— Писать, например, — продолжал он. — Меня всегда тянуло к этому. Знаете, ведь у меня столько идей, которые хотелось бы занести на бумагу.
— У вас есть к этому способности, сэр, — кивнул главмех.
Шэдде скромно отмахнулся.
— Ну, это трудно сказать. Я никогда не пробовал. Но, возможно, мне это удастся. — Он придвинул к себе пепельницу и положил сигарету. — Во-вторых, рыбная ловля нахлыстом. В молодости я увлекался этим. И прогулки. Люблю гулять, наблюдать за птицами. Теперь у меня будет много возможностей для всего этого.
— Никогда не думал, что вы любите гулять, — заметил Эванс.
Шэдде кивнул.
— Прогулки — это восхитительно. Гулять в одиночестве, размышлять… — Он откинулся в кресле и вытянул ноги. — Звучит несколько самонадеянно, но, знаете ли, я предпочитаю оставаться наедине со своими мыслями, чем беседовать с людьми.
В два часа, освободившись от вахты, Саймингтон немедленно отправился к доктору.
— Вы виделись с чифом? — тревожно спросил он.
Доктор посмотрел на бледное, осунувшееся лицо молодого человека и кивнул.
— Да. Перед ленчем. Он рассказал о том, что наткнулся на вас в шлюзовой камере.
— Что он собирается предпринять?
— Оставит все как есть.
— Вы имеете в виду, что он не расскажет Шэдде?
Доктор снова кивнул.
— Благодарение господу! — облегченно вздохнул Саймингтон.
— Я нагнал на него страху, — сказал доктор. — Объяснил, что военный трибунал может прикончить карьеру Шэдде.
— Военный трибунал?! — удивился штурман.
— Да, над вами, — ответил О’Ши и пересказал свою беседу с Эвансом.
— Благодарю вас, док, — слабая улыбка заиграла на лице Саймпнгтона. — Вы очень добры.
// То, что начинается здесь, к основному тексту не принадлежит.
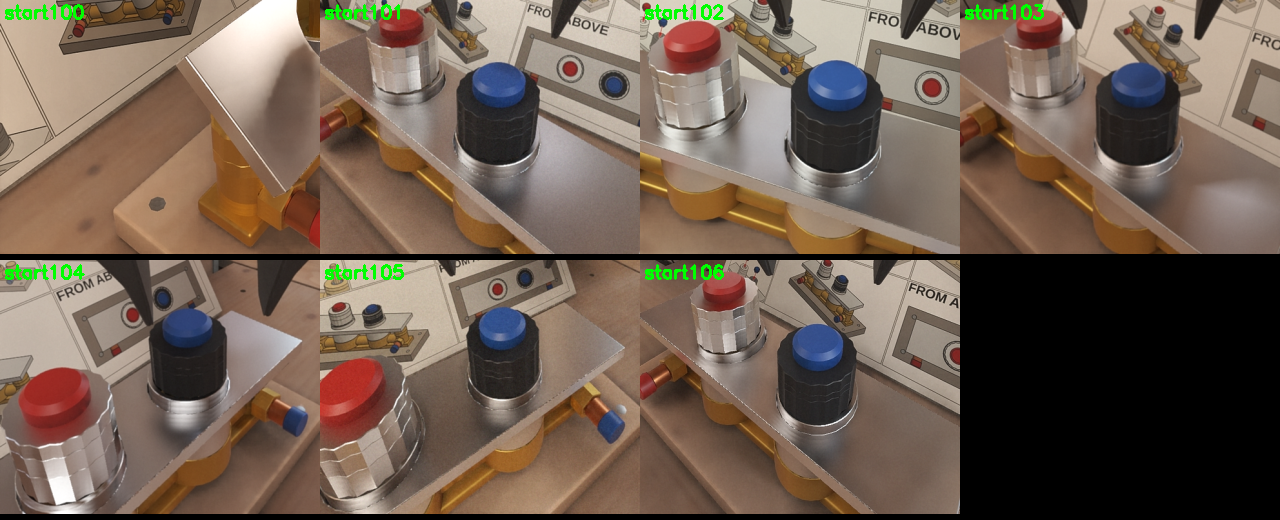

Вернувшись к себе в каюту, штурман принялся за чтение, но вскоре отложил книгу в сторону. Несмотря на заверения Риса Эванса, которые тот дал доктору, штурманом владело ощущение надвигающегося несчастья. Он был уверен, что Шэдде так или иначе узнает о том, что произошло, и при одной мысли об этом его бросало в дрожь.
Было три часа пополудни. Первый помощник лежал на своей койке. В четыре ему предстояло выйти на вахту, и он хотел немного соснуть, но безуспешно. Он был слишком обеспокоен. Для него было страшным ударом, что главмех видел Саймингтона в шлюзовой камере. Хотя он сделал все ради собственной безопасности, однако его тревожило, не станет ли известно командиру о его причастности к этому. Только один человек знал об этом — Саймингтон. Каван был уверен, что Саймингтон никогда не отступит от своего слова. Но у доктора могли возникнуть кое-какие подозрения, а теперь все зависело еще от Риса Эванса, хотя он и дал слово О’Ши ничего не предпринимать. Кавану не нравилось, что слишком уж много людей вовлечено в это дело. «Если выяснится мое участие, — думал Каван, — мне несдобровать. Адмиралтейство не помилует офицера, который вошел в тайный сговор против своего командира…» Каван беспокойно заворочался на койке. Нарушение боеспособности основного оружия корабля ее величества было страшным преступлением, а то, что в нем замешан офицер, явится еще более усугубляющим обстоятельством.
Снова и снова он мысленно проклинал судьбу, которая привела Риса Эванса в шлюзовую камеру в тот момент, когда там находился Саймингтон. Не случись этого, все прошло бы незамеченным, и после учения Саймингтон восстановил бы контакт. Но теперь уже пять человек знали о случившемся, и одним из них был главмех. Каван сомневался в том, что Рис Эванс сдержит данное доктору слово и ничего не расскажет командиру. На какое-то мгновение он подумал было посоветовать Саймингтону пойти к Шэдде и во всем признаться. Возможно, Саймингтону удастся проделать это вежливо и тактично: «Мне хотелось бы заметить, сэр, что мне стало известно относительно радиограмм, которые вы желаете получить через Грэйси. Не кажется ли вам, сэр, что это неоправданный риск… я хочу сказать в отношении мер безопасности, и…» Каван не удосужился закончить фразу. Его мысль была прервана возникшей а его воображении картиной: разъяренный Шэдде вопрошает Саймингтона: «Могу ли я узнать поточнее, что вы имеете в виду?»
О каком риске могла идти речь! О том, что Шэдде ненормален? Но как мог Саймингтон сказать ему об атом?! Нет, нет! Признание может оказаться фатальным. Каван немедленно окажется замешанным в это дело, Шэдде узнает, кто подучил Саймингтона нарушить контакт, и тогда Кавану не миновать трибунала.